Shea shifted on the couch and fixed her gaze on the television. He’d been touching her for the last forty minutes. Mini massages to the neck and shoulders, strokes to the arms, butterfly caresses on her belly and legs. And she felt nothing but growing irritation.

“Do you hear me, baby?” His husky voice slid over her. “Do you hear the want in my voice?”

“Is that the same want you used for Tanya?” She kept her eyes on the television screen.

“Aw, Christ, baby, I made a mistake. I’ve been apologizing for the last two hours. Don’t make me pay for it for the rest of my life.”

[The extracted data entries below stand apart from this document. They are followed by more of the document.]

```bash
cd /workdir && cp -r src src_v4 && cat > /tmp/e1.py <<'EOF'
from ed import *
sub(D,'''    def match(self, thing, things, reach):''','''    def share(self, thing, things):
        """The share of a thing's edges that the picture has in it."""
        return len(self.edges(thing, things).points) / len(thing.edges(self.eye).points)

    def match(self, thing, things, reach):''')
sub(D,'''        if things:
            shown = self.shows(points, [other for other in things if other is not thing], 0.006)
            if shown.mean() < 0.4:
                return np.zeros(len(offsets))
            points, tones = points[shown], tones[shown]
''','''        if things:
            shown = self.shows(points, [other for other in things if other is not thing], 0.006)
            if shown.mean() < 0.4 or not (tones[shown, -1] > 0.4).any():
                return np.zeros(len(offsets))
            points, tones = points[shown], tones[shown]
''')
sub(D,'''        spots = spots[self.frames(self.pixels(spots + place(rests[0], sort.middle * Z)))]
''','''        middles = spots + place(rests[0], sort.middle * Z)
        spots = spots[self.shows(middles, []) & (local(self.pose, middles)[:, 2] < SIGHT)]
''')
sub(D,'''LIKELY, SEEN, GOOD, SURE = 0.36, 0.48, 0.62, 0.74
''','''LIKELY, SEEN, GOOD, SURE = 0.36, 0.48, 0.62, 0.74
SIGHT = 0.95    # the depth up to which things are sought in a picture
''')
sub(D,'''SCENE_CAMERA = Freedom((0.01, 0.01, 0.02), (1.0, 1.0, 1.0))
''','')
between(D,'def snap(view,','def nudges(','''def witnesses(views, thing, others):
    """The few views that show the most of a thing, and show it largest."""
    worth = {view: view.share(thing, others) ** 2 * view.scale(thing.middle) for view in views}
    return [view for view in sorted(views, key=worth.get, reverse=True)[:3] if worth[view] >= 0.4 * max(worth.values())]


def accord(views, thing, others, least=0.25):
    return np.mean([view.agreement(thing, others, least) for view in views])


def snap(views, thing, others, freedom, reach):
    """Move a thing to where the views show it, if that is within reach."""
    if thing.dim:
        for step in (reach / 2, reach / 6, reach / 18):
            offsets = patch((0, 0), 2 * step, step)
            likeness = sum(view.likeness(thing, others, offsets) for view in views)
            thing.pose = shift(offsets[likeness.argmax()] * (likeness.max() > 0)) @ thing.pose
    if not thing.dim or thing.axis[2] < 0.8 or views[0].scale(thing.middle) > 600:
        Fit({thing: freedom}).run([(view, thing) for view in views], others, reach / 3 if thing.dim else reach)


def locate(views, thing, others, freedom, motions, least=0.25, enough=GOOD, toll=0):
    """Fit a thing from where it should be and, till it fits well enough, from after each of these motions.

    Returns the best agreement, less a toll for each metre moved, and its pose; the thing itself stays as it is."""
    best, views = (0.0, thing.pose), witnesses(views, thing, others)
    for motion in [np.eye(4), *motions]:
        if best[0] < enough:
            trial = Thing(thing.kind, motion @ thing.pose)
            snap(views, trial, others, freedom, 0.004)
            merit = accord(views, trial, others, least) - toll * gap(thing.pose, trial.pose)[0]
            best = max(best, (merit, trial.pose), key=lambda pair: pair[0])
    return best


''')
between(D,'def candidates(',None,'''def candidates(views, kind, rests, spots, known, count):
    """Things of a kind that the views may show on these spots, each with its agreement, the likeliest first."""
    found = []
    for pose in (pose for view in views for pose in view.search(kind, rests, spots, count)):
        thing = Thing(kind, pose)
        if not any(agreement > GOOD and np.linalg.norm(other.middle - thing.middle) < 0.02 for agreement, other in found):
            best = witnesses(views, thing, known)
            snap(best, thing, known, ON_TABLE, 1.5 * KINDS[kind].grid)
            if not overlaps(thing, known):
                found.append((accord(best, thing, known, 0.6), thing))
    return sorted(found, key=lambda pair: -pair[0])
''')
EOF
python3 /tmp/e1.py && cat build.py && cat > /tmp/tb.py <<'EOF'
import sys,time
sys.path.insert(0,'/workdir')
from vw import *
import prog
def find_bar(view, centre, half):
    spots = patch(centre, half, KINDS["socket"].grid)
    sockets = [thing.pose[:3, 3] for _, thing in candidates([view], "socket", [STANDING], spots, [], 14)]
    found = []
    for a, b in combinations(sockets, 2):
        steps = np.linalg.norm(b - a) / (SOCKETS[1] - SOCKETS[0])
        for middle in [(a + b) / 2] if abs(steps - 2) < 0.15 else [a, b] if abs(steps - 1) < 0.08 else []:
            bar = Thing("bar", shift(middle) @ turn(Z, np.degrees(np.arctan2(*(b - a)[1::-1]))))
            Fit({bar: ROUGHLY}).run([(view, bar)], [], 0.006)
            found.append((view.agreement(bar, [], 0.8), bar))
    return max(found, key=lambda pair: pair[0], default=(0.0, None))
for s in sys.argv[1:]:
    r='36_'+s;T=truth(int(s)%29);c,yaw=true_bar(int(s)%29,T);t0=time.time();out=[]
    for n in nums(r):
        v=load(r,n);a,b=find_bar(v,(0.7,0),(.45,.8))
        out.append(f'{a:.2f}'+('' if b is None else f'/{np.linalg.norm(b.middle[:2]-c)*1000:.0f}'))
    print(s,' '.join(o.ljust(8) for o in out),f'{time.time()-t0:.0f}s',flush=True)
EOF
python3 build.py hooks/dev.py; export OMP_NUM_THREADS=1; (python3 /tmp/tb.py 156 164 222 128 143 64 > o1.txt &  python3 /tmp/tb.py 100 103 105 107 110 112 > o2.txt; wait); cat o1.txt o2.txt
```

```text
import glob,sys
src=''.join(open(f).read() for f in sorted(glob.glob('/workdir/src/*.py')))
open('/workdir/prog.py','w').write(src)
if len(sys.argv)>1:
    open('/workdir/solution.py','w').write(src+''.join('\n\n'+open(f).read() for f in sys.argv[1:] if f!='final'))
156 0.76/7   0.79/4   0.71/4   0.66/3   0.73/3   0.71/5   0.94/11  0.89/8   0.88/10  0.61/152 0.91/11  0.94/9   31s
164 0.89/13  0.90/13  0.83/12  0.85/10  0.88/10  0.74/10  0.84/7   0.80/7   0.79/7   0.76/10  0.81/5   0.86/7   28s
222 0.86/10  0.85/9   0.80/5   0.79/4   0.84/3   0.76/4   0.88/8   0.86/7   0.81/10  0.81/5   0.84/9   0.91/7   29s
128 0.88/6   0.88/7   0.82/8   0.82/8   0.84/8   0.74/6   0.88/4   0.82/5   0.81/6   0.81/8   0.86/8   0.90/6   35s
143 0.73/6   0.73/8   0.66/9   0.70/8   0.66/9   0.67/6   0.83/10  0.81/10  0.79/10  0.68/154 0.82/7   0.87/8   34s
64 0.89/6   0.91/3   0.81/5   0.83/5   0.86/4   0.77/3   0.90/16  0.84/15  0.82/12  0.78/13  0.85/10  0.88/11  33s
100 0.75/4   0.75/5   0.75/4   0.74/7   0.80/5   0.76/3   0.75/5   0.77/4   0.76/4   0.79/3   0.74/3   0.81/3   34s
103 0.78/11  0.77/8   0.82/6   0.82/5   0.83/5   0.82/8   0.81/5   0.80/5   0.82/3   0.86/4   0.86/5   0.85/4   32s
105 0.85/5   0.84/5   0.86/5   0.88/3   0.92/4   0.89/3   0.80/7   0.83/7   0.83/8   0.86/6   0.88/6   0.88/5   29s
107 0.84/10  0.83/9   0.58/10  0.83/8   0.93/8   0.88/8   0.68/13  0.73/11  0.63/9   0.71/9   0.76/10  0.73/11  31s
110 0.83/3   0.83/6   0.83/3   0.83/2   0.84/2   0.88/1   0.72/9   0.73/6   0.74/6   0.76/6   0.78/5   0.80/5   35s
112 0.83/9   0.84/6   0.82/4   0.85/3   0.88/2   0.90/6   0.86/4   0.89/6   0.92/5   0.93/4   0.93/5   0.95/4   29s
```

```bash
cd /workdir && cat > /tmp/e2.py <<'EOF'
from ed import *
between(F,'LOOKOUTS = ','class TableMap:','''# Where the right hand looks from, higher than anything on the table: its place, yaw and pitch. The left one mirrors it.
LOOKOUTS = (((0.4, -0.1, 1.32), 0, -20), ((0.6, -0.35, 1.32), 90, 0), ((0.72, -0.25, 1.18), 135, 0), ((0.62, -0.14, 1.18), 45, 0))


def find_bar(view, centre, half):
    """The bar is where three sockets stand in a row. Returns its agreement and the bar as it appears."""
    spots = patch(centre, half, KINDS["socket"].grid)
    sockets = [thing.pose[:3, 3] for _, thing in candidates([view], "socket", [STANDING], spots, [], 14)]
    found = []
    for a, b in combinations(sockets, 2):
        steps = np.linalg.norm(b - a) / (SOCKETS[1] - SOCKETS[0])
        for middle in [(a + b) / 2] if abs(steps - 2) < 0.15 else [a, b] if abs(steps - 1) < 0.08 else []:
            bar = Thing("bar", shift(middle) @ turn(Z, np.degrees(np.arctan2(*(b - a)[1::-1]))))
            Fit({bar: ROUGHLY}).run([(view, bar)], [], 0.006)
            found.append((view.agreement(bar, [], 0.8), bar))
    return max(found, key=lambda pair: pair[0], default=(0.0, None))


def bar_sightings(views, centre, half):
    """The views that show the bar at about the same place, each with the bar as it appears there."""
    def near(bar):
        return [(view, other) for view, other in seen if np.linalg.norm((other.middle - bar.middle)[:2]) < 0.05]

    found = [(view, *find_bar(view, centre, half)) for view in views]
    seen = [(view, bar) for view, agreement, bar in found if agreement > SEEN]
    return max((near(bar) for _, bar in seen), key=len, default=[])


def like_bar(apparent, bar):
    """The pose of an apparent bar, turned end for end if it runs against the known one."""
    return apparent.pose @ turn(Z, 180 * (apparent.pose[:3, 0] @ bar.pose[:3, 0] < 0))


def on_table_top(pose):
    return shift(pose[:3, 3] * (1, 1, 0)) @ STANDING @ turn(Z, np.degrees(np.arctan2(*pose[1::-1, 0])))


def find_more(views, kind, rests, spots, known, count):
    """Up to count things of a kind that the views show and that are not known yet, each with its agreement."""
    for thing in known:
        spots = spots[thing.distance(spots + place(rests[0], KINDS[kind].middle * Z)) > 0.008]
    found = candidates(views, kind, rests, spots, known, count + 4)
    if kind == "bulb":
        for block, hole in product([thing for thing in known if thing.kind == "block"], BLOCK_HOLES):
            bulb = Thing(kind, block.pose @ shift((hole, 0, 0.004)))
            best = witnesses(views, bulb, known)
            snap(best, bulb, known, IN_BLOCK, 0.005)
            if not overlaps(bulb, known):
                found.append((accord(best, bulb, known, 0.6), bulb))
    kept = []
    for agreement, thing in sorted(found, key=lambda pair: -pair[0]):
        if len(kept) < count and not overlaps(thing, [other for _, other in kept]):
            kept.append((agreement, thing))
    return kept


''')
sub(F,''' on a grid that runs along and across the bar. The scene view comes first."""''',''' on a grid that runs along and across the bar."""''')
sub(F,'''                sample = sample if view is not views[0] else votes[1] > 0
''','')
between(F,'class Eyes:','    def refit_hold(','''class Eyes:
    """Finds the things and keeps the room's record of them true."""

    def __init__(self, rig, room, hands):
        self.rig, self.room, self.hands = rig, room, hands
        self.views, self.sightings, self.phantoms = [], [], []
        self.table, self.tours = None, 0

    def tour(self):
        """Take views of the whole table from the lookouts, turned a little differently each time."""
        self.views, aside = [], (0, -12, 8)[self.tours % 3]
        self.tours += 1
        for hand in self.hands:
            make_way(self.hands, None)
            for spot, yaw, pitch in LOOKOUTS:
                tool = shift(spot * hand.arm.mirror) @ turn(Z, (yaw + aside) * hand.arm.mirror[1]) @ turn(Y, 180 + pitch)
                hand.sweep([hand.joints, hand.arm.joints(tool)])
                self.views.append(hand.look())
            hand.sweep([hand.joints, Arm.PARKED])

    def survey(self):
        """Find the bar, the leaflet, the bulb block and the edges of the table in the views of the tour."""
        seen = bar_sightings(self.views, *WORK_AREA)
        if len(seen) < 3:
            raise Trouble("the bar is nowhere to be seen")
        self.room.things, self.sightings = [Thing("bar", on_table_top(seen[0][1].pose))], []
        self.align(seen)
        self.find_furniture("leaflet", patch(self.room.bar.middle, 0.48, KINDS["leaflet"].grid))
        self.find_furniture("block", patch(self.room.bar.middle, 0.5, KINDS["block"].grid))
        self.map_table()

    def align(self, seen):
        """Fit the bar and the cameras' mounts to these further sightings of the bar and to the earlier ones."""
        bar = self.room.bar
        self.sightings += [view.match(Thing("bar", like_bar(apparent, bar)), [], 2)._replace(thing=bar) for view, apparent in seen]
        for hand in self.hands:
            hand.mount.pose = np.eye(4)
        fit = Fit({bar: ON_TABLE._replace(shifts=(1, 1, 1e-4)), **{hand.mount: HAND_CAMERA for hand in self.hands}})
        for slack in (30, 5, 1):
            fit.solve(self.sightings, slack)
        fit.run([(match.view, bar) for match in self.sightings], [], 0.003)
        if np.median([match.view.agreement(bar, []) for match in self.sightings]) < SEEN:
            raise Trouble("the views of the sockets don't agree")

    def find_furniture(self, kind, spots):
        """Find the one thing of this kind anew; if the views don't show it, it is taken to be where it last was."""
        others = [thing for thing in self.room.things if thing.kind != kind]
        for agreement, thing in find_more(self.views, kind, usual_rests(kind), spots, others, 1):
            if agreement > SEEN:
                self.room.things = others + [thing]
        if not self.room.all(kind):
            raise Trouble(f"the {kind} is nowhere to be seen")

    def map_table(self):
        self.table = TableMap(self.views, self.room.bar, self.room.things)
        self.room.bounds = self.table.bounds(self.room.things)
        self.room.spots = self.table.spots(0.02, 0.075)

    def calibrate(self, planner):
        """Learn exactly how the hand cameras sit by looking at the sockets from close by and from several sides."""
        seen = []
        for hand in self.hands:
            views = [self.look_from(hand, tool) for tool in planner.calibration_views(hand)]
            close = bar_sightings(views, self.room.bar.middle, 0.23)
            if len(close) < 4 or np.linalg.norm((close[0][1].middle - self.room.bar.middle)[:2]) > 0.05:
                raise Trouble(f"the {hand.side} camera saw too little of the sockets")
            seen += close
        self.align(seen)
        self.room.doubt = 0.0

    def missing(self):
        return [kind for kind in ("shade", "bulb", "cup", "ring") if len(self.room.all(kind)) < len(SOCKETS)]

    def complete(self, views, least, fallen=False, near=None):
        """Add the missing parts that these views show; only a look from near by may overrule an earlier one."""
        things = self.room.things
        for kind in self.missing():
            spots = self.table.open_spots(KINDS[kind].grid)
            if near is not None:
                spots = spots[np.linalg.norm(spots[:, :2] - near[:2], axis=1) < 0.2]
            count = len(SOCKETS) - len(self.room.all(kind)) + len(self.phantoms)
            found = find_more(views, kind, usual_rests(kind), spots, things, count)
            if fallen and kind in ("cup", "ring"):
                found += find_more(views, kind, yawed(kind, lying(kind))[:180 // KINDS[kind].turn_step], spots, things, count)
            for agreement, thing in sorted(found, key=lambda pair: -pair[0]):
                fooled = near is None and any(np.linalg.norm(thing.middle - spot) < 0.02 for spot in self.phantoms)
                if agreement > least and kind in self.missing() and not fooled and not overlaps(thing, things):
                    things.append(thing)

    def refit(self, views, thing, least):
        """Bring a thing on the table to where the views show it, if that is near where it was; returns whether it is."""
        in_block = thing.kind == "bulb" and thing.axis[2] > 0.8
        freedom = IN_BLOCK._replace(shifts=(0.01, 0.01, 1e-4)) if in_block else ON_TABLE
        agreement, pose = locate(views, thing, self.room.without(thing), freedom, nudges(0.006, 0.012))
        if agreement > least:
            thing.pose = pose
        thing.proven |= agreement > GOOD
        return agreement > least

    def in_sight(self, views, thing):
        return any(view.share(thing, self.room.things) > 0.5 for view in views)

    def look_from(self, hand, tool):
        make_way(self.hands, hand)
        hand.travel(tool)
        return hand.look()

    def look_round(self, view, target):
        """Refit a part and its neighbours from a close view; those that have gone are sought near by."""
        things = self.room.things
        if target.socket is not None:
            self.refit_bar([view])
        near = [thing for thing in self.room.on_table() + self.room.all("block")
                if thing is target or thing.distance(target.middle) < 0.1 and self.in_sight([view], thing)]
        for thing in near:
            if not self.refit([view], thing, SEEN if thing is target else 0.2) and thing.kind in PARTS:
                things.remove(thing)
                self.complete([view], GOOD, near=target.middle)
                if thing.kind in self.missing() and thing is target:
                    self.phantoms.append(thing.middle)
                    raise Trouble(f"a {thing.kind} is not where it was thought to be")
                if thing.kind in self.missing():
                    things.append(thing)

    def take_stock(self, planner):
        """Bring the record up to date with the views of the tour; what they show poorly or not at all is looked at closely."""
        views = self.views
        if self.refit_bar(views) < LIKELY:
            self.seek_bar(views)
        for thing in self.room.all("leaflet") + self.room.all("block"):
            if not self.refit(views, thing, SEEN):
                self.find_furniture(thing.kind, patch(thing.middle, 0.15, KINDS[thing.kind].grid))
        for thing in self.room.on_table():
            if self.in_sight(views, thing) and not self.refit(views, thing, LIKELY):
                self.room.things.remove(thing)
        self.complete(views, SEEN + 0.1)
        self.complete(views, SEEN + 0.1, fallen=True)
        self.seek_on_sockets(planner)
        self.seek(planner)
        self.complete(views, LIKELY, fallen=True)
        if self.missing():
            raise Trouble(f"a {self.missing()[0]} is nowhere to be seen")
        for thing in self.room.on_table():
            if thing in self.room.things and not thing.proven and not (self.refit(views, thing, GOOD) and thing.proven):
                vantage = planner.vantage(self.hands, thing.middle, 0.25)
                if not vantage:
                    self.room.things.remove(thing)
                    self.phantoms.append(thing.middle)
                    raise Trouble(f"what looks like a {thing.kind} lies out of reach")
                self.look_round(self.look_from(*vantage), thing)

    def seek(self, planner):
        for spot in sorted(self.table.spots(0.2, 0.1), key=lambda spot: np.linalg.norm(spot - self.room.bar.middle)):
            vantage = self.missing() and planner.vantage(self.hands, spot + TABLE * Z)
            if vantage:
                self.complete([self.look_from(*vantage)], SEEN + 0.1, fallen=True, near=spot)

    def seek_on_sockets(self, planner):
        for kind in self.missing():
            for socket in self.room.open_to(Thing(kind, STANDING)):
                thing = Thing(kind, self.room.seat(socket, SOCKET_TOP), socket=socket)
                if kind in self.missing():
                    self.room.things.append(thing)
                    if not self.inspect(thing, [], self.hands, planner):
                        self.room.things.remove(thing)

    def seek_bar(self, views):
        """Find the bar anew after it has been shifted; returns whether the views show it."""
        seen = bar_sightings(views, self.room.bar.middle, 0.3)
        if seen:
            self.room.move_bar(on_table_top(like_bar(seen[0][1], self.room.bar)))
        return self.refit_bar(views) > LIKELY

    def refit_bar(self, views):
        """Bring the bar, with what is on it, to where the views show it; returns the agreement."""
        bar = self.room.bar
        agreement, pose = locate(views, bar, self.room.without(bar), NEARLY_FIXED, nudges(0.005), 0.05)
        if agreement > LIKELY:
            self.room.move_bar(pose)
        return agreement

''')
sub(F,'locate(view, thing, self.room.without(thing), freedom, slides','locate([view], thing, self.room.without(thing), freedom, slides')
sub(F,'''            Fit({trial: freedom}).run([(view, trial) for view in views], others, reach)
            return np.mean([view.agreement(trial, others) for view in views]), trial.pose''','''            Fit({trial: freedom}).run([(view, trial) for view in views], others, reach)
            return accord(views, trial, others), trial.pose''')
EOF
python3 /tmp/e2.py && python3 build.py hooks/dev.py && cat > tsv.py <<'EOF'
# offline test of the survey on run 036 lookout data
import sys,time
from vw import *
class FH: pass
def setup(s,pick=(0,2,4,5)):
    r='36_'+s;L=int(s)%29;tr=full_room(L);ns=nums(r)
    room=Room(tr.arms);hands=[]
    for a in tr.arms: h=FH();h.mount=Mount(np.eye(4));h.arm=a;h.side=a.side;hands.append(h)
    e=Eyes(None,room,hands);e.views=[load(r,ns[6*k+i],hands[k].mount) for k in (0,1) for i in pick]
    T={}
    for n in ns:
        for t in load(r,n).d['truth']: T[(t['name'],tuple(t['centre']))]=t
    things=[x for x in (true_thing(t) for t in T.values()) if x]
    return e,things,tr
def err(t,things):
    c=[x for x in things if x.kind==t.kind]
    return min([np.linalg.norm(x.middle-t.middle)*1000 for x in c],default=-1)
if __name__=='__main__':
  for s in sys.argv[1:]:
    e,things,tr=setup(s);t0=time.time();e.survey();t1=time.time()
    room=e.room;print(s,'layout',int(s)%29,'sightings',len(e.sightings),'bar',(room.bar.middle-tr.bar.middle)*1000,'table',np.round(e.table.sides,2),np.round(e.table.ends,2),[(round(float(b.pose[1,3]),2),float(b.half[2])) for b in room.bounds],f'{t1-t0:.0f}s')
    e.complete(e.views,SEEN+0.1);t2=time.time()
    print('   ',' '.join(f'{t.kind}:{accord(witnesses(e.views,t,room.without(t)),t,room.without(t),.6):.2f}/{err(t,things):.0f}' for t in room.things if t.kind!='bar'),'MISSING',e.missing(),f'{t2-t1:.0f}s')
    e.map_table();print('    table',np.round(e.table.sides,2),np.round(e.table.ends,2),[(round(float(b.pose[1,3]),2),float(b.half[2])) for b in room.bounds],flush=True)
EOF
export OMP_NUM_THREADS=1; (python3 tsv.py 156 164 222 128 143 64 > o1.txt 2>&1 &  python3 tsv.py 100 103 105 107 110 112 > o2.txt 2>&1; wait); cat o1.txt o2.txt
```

“You moved in with her, Richard,” Shea said, wondering why she didn’t feel outrage at the words. “You got her pregnant.” Even those words didn’t spark the angry despair she’d suffered six weeks ago.

“It might not even be my kid. I wasn’t the only one she was screw—I mean, involved with.”

“Tanya’s been a busy girl.”

“She’s a slut.”

“And you just realized that?”

The caressing stopped. Thank God. “Look at me, baby. Don’t turn away.” And then, from the depths of a place she didn’t know existed in him, he said, “Please?”

Curiosity made her shift toward him. He looked the same. Still handsome in a George Hamilton way, with a deep, rich voice that made women
want
to please him.

“We can start over, do it right this time.” His silver eyes shimmered. “I was thinking we could fly to Vegas and renew our marriage vows, stay at the Bellagio. What do you think?”

What did she think?
That the delivery was perfect, the inflection precise, the tone superb. Even the suggestion proved commendable. Only one area suffered—that innate trait that couldn’t be cultivated or captured, and which Richard sadly lacked, had always lacked but hidden so well. Sincerity. Marcus Orelean had possessed an abundance of sincerity. Shea forced him from her thoughts and said, “I don’t think so.”

“Why not?” His expression darkened but he persisted. “You were always the one who said you wanted a romantic wedding. Well, I’m offering it to you. I can schedule a flight for Thursday.”

“I think we should wait.”

“I’m trying here, Shea, I just need a little help.”

“Why don’t we see whose baby Tanya’s carrying before we think about renewing any vows?” The absurdity of discussing her husband’s paternity woes made her want to burst out laughing.

Maybe she was going to be okay after all.

Richard was another story.

“It’s about the kid, isn’t it?” He flashed her one of his ultra-white smiles and said, “If you really want a kid, we’ll have one. Okay?”

Shea scooted out of his lap and plunked herself next to him. “Richard, this is not about the baby I lost.” Finally, there was a trickle of pain oozing out.

He had the honesty to look confused. “What then?”

“This marriage.” She spread her hands wide, palms up. “It isn’t working; it hasn’t worked in a long time. Maybe it never worked.”

“I’ll start being around more, okay?”

“It’s not just that—”

“And I won’t look at any more women, ever.”

“Richard, stop.”

“I need this, Shea.” Just the slightest touch of desperation skittered across his handsome face. “You can’t give up on me, I need you.”

She didn’t want to be needed. She hated it. Why couldn’t she ever be the one to need someone?

“Tell me what you want. Anything. Just don’t leave me.”